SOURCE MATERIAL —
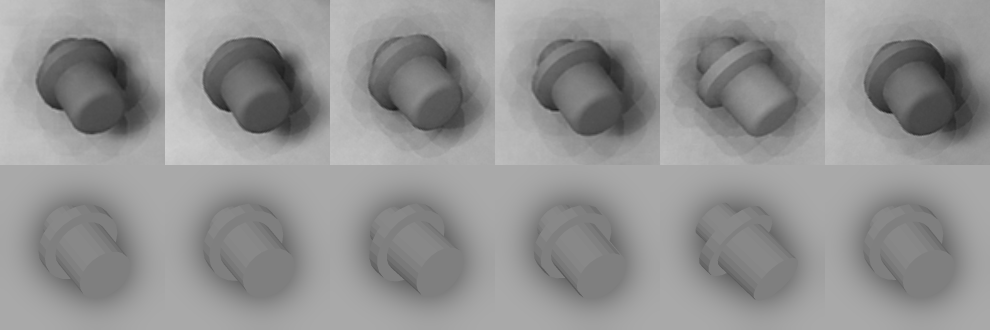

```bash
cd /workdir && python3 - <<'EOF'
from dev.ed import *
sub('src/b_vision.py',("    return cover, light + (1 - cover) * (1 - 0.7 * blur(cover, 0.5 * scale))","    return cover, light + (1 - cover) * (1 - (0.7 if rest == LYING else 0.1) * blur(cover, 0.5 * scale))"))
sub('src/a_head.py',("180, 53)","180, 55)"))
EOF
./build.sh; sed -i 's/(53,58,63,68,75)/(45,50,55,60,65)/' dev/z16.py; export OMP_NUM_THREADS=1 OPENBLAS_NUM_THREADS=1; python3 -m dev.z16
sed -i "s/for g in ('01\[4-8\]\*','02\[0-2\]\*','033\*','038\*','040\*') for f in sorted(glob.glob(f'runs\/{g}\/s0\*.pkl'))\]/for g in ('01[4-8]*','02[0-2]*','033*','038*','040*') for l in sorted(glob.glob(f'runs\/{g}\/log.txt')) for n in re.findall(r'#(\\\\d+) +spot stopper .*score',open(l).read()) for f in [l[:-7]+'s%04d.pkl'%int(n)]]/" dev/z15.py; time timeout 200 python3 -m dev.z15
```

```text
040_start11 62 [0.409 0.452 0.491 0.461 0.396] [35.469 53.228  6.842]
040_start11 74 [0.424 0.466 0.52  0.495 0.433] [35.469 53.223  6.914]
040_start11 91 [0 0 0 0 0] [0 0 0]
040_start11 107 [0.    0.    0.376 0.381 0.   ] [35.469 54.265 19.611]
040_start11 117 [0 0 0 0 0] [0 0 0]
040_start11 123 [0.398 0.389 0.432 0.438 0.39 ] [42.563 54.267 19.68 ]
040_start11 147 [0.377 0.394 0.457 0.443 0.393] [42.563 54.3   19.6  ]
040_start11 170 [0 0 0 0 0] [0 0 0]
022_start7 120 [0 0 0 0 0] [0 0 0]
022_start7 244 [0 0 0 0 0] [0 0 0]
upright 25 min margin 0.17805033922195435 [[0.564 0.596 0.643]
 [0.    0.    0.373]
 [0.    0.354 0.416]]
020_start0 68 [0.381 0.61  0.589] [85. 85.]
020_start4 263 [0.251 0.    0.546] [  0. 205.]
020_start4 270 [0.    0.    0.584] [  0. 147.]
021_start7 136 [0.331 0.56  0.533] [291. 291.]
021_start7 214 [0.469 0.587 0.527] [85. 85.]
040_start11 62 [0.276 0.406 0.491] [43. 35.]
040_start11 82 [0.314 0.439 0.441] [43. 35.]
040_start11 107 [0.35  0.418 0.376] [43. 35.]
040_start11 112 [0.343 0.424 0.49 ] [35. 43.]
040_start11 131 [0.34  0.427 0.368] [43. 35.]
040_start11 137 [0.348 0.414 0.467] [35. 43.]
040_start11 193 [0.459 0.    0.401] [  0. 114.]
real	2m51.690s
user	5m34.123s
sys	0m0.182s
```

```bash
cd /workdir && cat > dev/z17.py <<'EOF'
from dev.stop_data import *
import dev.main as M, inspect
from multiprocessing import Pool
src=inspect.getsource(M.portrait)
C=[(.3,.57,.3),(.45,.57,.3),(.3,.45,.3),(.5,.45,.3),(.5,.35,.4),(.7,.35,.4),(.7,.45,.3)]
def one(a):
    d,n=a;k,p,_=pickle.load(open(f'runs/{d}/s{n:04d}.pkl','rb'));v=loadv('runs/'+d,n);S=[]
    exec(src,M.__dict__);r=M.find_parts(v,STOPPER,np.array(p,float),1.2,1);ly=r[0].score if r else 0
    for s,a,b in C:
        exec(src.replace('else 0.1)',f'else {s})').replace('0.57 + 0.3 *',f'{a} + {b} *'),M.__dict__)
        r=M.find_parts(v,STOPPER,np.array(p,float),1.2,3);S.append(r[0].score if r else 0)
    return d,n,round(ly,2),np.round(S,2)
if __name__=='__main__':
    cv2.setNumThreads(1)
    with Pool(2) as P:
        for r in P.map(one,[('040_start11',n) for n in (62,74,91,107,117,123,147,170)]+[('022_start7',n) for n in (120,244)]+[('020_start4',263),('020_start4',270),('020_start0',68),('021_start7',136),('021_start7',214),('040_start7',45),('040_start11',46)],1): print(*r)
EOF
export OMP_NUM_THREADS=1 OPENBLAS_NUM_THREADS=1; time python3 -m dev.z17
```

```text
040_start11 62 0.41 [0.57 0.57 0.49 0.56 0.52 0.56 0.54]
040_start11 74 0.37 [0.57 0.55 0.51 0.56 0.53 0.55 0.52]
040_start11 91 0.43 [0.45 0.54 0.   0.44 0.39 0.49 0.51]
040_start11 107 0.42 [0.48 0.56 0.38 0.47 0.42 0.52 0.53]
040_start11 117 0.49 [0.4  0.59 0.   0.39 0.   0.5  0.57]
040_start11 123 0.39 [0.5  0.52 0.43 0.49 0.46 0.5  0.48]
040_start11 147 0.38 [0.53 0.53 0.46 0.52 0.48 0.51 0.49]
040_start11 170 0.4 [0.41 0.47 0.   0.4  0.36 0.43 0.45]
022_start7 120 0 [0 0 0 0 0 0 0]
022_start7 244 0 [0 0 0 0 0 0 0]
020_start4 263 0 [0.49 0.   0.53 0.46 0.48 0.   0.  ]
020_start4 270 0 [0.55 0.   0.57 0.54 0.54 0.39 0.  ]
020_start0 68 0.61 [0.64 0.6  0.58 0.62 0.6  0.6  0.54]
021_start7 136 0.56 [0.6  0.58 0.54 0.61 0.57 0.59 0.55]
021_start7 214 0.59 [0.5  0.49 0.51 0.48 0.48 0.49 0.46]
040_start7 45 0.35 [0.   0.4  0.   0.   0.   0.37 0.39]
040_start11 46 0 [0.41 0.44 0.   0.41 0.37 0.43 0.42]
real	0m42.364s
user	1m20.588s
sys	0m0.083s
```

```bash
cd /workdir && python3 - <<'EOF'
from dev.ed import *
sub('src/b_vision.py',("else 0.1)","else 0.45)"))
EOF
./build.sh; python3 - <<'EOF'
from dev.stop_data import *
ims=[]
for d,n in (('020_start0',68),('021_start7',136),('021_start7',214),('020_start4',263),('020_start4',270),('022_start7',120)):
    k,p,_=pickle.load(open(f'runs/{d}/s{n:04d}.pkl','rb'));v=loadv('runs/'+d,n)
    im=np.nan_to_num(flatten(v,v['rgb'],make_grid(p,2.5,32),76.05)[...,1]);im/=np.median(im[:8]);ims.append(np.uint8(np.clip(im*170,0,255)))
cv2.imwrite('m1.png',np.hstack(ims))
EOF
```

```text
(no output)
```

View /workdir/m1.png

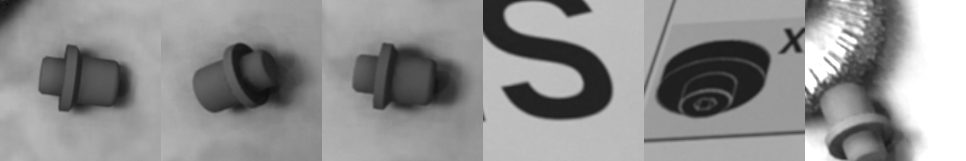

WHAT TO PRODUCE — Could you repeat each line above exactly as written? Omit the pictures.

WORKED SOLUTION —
```bash
cd /workdir && python3 - <<'EOF'
from dev.ed import *
sub('src/b_vision.py',("    return cover, light + (1 - cover) * (1 - 0.7 * blur(cover, 0.5 * scale))","    return cover, light + (1 - cover) * (1 - (0.7 if rest == LYING else 0.1) * blur(cover, 0.5 * scale))"))
sub('src/a_head.py',("180, 53)","180, 55)"))
EOF
./build.sh; sed -i 's/(53,58,63,68,75)/(45,50,55,60,65)/' dev/z16.py; export OMP_NUM_THREADS=1 OPENBLAS_NUM_THREADS=1; python3 -m dev.z16
sed -i "s/for g in ('01\[4-8\]\*','02\[0-2\]\*','033\*','038\*','040\*') for f in sorted(glob.glob(f'runs\/{g}\/s0\*.pkl'))\]/for g in ('01[4-8]*','02[0-2]*','033*','038*','040*') for l in sorted(glob.glob(f'runs\/{g}\/log.txt')) for n in re.findall(r'#(\\\\d+) +spot stopper .*score',open(l).read()) for f in [l[:-7]+'s%04d.pkl'%int(n)]]/" dev/z15.py; time timeout 200 python3 -m dev.z15
```

```text
040_start11 62 [0.409 0.452 0.491 0.461 0.396] [35.469 53.228  6.842]
040_start11 74 [0.424 0.466 0.52  0.495 0.433] [35.469 53.223  6.914]
040_start11 91 [0 0 0 0 0] [0 0 0]
040_start11 107 [0.    0.    0.376 0.381 0.   ] [35.469 54.265 19.611]
040_start11 117 [0 0 0 0 0] [0 0 0]
040_start11 123 [0.398 0.389 0.432 0.438 0.39 ] [42.563 54.267 19.68 ]
040_start11 147 [0.377 0.394 0.457 0.443 0.393] [42.563 54.3   19.6  ]
040_start11 170 [0 0 0 0 0] [0 0 0]
022_start7 120 [0 0 0 0 0] [0 0 0]
022_start7 244 [0 0 0 0 0] [0 0 0]
upright 25 min margin 0.17805033922195435 [[0.564 0.596 0.643]
 [0.    0.    0.373]
 [0.    0.354 0.416]]
020_start0 68 [0.381 0.61  0.589] [85. 85.]
020_start4 263 [0.251 0.    0.546] [  0. 205.]
020_start4 270 [0.    0.    0.584] [  0. 147.]
021_start7 136 [0.331 0.56  0.533] [291. 291.]
021_start7 214 [0.469 0.587 0.527] [85. 85.]
040_start11 62 [0.276 0.406 0.491] [43. 35.]
040_start11 82 [0.314 0.439 0.441] [43. 35.]
040_start11 107 [0.35  0.418 0.376] [43. 35.]
040_start11 112 [0.343 0.424 0.49 ] [35. 43.]
040_start11 131 [0.34  0.427 0.368] [43. 35.]
040_start11 137 [0.348 0.414 0.467] [35. 43.]
040_start11 193 [0.459 0.    0.401] [  0. 114.]
real	2m51.690s
user	5m34.123s
sys	0m0.182s
```

```bash
cd /workdir && cat > dev/z17.py <<'EOF'
from dev.stop_data import *
import dev.main as M, inspect
from multiprocessing import Pool
src=inspect.getsource(M.portrait)
C=[(.3,.57,.3),(.45,.57,.3),(.3,.45,.3),(.5,.45,.3),(.5,.35,.4),(.7,.35,.4),(.7,.45,.3)]
def one(a):
    d,n=a;k,p,_=pickle.load(open(f'runs/{d}/s{n:04d}.pkl','rb'));v=loadv('runs/'+d,n);S=[]
    exec(src,M.__dict__);r=M.find_parts(v,STOPPER,np.array(p,float),1.2,1);ly=r[0].score if r else 0
    for s,a,b in C:
        exec(src.replace('else 0.1)',f'else {s})').replace('0.57 + 0.3 *',f'{a} + {b} *'),M.__dict__)
        r=M.find_parts(v,STOPPER,np.array(p,float),1.2,3);S.append(r[0].score if r else 0)
    return d,n,round(ly,2),np.round(S,2)
if __name__=='__main__':
    cv2.setNumThreads(1)
    with Pool(2) as P:
        for r in P.map(one,[('040_start11',n) for n in (62,74,91,107,117,123,147,170)]+[('022_start7',n) for n in (120,244)]+[('020_start4',263),('020_start4',270),('020_start0',68),('021_start7',136),('021_start7',214),('040_start7',45),('040_start11',46)],1): print(*r)
EOF
export OMP_NUM_THREADS=1 OPENBLAS_NUM_THREADS=1; time python3 -m dev.z17
```

```text
040_start11 62 0.41 [0.57 0.57 0.49 0.56 0.52 0.56 0.54]
040_start11 74 0.37 [0.57 0.55 0.51 0.56 0.53 0.55 0.52]
040_start11 91 0.43 [0.45 0.54 0.   0.44 0.39 0.49 0.51]
040_start11 107 0.42 [0.48 0.56 0.38 0.47 0.42 0.52 0.53]
040_start11 117 0.49 [0.4  0.59 0.   0.39 0.   0.5  0.57]
040_start11 123 0.39 [0.5  0.52 0.43 0.49 0.46 0.5  0.48]
040_start11 147 0.38 [0.53 0.53 0.46 0.52 0.48 0.51 0.49]
040_start11 170 0.4 [0.41 0.47 0.   0.4  0.36 0.43 0.45]
022_start7 120 0 [0 0 0 0 0 0 0]
022_start7 244 0 [0 0 0 0 0 0 0]
020_start4 263 0 [0.49 0.   0.53 0.46 0.48 0.   0.  ]
020_start4 270 0 [0.55 0.   0.57 0.54 0.54 0.39 0.  ]
020_start0 68 0.61 [0.64 0.6  0.58 0.62 0.6  0.6  0.54]
021_start7 136 0.56 [0.6  0.58 0.54 0.61 0.57 0.59 0.55]
021_start7 214 0.59 [0.5  0.49 0.51 0.48 0.48 0.49 0.46]
040_start7 45 0.35 [0.   0.4  0.   0.   0.   0.37 0.39]
040_start11 46 0 [0.41 0.44 0.   0.41 0.37 0.43 0.42]
real	0m42.364s
user	1m20.588s
sys	0m0.083s
```

```bash
cd /workdir && python3 - <<'EOF'
from dev.ed import *
sub('src/b_vision.py',("else 0.1)","else 0.45)"))
EOF
./build.sh; python3 - <<'EOF'
from dev.stop_data import *
ims=[]
for d,n in (('020_start0',68),('021_start7',136),('021_start7',214),('020_start4',263),('020_start4',270),('022_start7',120)):
    k,p,_=pickle.load(open(f'runs/{d}/s{n:04d}.pkl','rb'));v=loadv('runs/'+d,n)
    im=np.nan_to_num(flatten(v,v['rgb'],make_grid(p,2.5,32),76.05)[...,1]);im/=np.median(im[:8]);ims.append(np.uint8(np.clip(im*170,0,255)))
cv2.imwrite('m1.png',np.hstack(ims))
EOF
```

```text
(no output)
```

View /workdir/m1.png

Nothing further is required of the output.